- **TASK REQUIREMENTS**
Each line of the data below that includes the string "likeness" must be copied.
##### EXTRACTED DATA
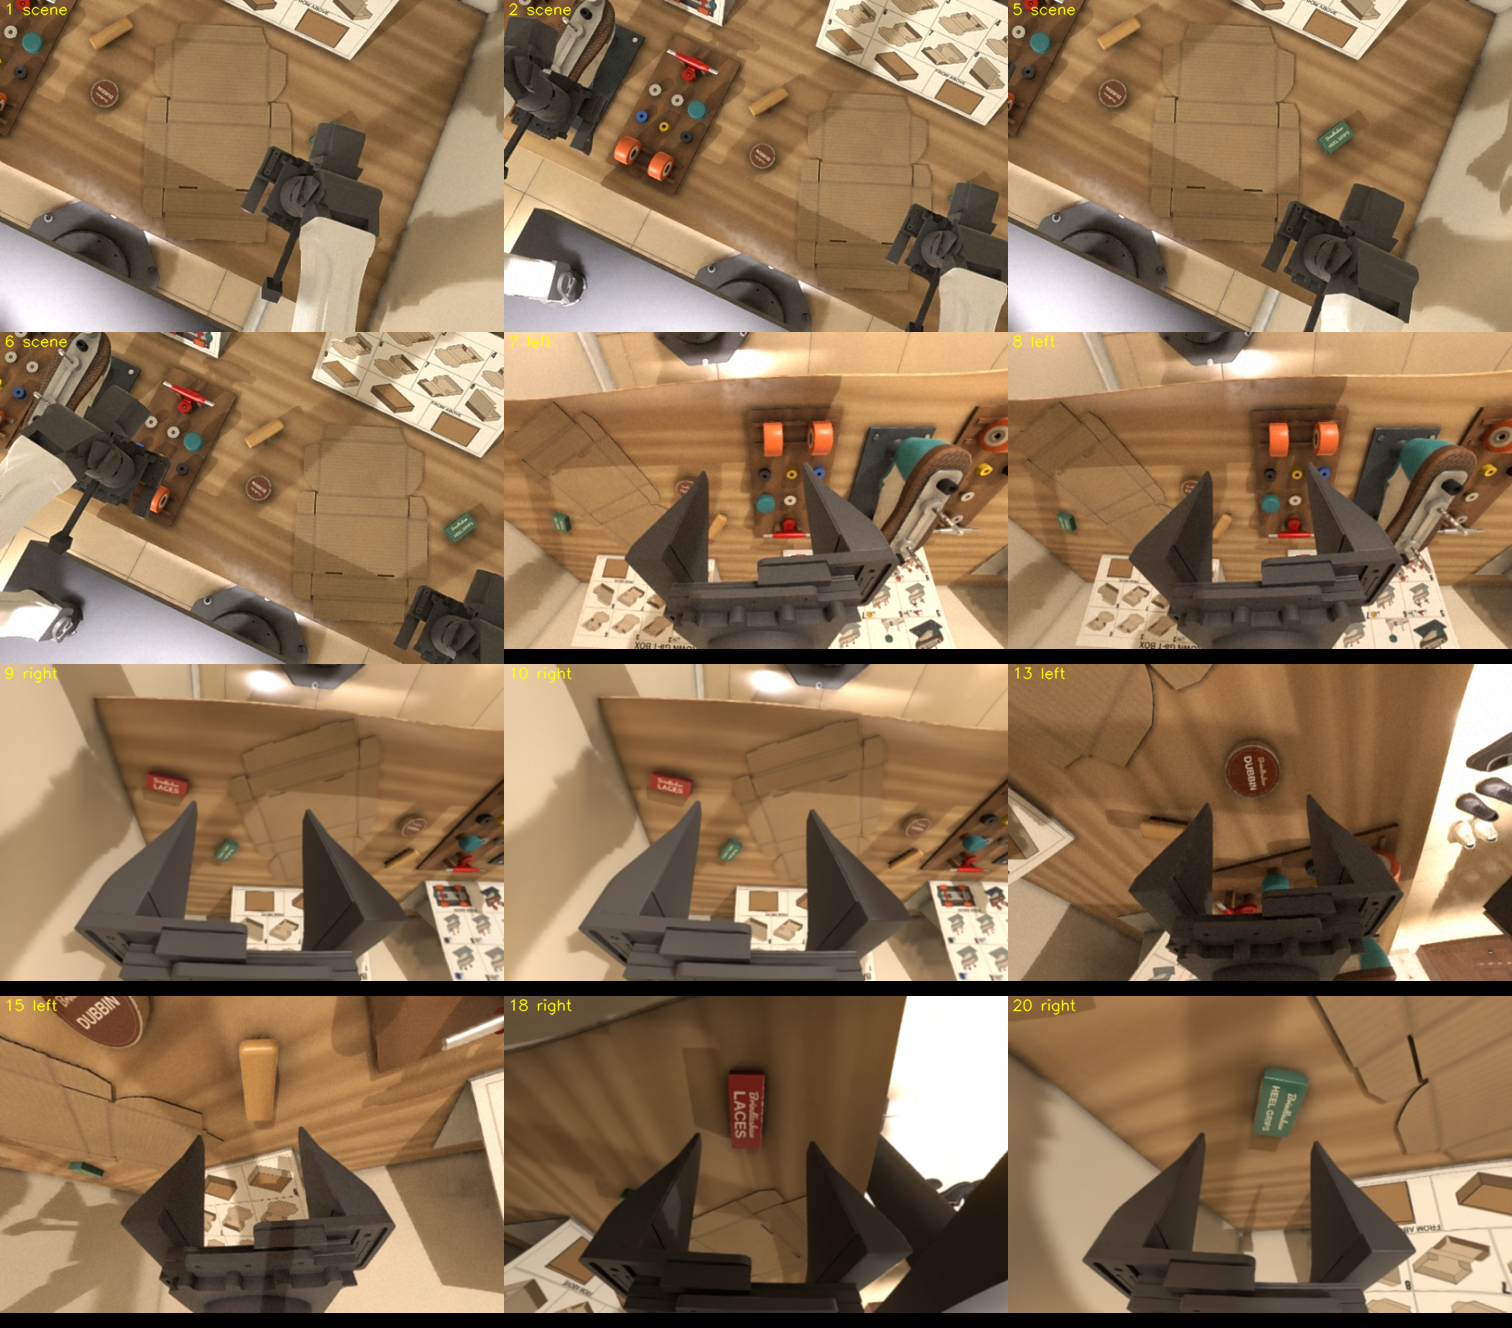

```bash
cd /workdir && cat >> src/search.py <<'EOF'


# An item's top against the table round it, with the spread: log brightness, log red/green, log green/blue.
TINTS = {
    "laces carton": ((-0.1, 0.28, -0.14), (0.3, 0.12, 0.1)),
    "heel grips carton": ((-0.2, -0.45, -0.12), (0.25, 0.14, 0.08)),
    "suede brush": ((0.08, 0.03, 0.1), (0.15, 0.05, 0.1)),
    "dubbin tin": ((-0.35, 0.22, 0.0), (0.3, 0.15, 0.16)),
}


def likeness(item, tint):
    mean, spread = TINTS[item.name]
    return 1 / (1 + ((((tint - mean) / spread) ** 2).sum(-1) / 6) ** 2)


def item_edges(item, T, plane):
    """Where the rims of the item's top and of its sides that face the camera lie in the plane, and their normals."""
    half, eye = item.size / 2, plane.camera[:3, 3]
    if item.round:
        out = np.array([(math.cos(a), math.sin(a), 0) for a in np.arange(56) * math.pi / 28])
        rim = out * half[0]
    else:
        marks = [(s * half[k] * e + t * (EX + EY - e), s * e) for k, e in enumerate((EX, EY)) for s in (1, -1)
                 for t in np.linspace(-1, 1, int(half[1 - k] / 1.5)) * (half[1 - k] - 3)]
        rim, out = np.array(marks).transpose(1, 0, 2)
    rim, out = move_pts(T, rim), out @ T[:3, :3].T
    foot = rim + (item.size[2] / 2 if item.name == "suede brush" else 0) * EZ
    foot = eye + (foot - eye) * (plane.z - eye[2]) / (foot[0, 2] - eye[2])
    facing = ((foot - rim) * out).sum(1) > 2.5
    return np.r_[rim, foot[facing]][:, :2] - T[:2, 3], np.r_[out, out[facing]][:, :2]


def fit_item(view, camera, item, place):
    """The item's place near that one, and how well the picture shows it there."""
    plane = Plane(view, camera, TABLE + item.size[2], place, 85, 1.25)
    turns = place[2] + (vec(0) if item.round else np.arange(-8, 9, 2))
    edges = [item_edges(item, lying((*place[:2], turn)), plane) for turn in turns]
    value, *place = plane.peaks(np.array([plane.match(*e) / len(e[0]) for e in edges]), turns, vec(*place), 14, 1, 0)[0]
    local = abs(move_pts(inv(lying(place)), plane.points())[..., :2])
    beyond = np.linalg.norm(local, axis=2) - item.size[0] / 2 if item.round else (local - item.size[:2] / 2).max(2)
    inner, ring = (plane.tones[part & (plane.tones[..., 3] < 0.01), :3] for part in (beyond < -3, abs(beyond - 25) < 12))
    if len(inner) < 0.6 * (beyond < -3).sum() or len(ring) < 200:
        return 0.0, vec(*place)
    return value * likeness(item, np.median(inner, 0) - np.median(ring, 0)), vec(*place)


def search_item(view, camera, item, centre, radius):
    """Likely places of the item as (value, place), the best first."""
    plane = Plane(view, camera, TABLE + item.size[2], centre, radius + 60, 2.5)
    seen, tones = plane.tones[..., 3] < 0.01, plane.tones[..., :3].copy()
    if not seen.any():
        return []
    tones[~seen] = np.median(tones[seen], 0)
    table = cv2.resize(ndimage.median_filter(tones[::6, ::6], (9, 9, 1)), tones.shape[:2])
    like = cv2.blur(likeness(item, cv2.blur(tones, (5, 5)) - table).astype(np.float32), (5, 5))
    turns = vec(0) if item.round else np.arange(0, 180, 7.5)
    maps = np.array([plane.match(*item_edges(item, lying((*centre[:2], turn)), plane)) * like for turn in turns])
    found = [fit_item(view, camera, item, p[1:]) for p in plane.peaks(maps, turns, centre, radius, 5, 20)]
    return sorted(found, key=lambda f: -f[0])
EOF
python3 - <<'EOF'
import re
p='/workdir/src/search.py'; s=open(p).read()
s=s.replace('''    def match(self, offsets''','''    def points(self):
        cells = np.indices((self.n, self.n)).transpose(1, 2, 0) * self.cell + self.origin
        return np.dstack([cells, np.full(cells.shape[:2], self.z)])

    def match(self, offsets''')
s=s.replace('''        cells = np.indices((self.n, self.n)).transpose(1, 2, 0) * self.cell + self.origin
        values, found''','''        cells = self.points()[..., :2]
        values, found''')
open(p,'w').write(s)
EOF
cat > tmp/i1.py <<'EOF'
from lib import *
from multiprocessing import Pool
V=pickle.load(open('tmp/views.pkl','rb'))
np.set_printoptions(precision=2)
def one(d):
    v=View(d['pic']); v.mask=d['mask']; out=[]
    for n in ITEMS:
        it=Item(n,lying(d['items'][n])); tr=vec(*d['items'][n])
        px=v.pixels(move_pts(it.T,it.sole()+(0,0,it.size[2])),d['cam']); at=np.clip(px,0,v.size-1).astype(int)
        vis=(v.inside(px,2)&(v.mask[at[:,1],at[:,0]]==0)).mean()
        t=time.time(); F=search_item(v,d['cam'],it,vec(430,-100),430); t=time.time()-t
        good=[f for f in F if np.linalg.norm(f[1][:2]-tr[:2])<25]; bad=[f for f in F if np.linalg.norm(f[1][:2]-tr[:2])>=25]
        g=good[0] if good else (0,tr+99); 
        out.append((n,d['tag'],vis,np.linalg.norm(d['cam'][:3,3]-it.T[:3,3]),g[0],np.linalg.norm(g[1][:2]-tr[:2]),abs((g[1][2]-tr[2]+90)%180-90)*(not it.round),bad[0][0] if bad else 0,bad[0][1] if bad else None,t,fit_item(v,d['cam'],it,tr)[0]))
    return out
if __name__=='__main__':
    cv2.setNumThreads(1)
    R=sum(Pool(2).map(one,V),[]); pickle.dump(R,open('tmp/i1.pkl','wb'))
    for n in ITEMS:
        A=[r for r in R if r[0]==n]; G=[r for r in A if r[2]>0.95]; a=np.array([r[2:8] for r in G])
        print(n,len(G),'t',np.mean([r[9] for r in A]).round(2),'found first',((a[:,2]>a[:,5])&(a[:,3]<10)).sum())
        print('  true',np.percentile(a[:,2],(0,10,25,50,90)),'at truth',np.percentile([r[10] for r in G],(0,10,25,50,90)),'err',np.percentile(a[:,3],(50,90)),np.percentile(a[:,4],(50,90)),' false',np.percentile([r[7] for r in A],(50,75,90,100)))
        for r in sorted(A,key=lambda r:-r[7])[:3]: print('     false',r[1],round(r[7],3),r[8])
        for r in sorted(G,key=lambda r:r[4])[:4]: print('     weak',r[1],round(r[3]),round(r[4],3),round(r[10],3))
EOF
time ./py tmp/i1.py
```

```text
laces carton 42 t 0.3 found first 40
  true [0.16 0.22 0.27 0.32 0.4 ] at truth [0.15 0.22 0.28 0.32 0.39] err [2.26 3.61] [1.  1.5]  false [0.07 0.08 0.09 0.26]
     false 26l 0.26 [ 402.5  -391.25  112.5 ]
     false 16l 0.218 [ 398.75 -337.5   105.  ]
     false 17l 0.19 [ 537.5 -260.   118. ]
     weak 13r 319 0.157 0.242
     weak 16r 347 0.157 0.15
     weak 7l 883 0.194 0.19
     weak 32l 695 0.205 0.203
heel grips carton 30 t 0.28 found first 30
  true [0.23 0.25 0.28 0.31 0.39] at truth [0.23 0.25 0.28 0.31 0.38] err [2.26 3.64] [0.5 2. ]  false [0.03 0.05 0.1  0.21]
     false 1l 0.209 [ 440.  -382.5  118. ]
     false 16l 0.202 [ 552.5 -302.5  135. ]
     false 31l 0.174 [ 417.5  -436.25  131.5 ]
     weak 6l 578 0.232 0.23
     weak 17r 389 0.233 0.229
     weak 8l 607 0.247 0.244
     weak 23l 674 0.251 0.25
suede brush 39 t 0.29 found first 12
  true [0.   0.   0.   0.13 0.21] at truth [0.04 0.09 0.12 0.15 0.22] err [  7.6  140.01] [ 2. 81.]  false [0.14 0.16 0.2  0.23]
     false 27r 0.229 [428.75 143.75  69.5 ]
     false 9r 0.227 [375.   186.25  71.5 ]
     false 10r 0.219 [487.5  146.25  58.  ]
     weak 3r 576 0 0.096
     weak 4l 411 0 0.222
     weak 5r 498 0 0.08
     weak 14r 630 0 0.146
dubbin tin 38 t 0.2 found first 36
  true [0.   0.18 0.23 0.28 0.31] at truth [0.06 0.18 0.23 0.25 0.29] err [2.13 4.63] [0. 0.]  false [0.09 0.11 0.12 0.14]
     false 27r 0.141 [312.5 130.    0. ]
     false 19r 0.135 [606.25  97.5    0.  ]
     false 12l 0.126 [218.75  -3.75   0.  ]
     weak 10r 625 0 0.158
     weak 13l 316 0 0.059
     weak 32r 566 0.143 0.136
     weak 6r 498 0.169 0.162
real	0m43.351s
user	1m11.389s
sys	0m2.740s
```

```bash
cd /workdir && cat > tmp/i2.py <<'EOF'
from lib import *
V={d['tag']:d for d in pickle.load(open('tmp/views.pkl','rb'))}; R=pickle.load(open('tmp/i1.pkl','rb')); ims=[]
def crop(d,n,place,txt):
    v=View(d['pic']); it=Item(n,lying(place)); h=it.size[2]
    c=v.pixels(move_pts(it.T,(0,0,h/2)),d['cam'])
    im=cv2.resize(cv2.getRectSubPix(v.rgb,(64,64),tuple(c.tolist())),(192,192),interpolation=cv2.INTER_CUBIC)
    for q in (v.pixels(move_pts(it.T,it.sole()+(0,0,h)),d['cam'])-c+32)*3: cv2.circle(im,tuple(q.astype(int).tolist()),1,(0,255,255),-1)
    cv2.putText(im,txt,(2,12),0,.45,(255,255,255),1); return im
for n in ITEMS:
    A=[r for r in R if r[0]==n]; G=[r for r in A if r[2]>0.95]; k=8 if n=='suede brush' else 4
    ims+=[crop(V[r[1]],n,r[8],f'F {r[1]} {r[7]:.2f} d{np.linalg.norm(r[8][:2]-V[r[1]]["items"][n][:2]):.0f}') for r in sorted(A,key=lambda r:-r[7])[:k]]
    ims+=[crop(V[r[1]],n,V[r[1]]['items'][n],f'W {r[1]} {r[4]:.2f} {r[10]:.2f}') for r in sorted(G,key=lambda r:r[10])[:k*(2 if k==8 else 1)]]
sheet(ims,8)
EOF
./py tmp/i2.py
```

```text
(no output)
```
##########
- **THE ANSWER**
def likeness(item, tint):
    return value * likeness(item, np.median(inner, 0) - np.median(ring, 0)), vec(*place)
    like = cv2.blur(likeness(item, cv2.blur(tones, (5, 5)) - table).astype(np.float32), (5, 5))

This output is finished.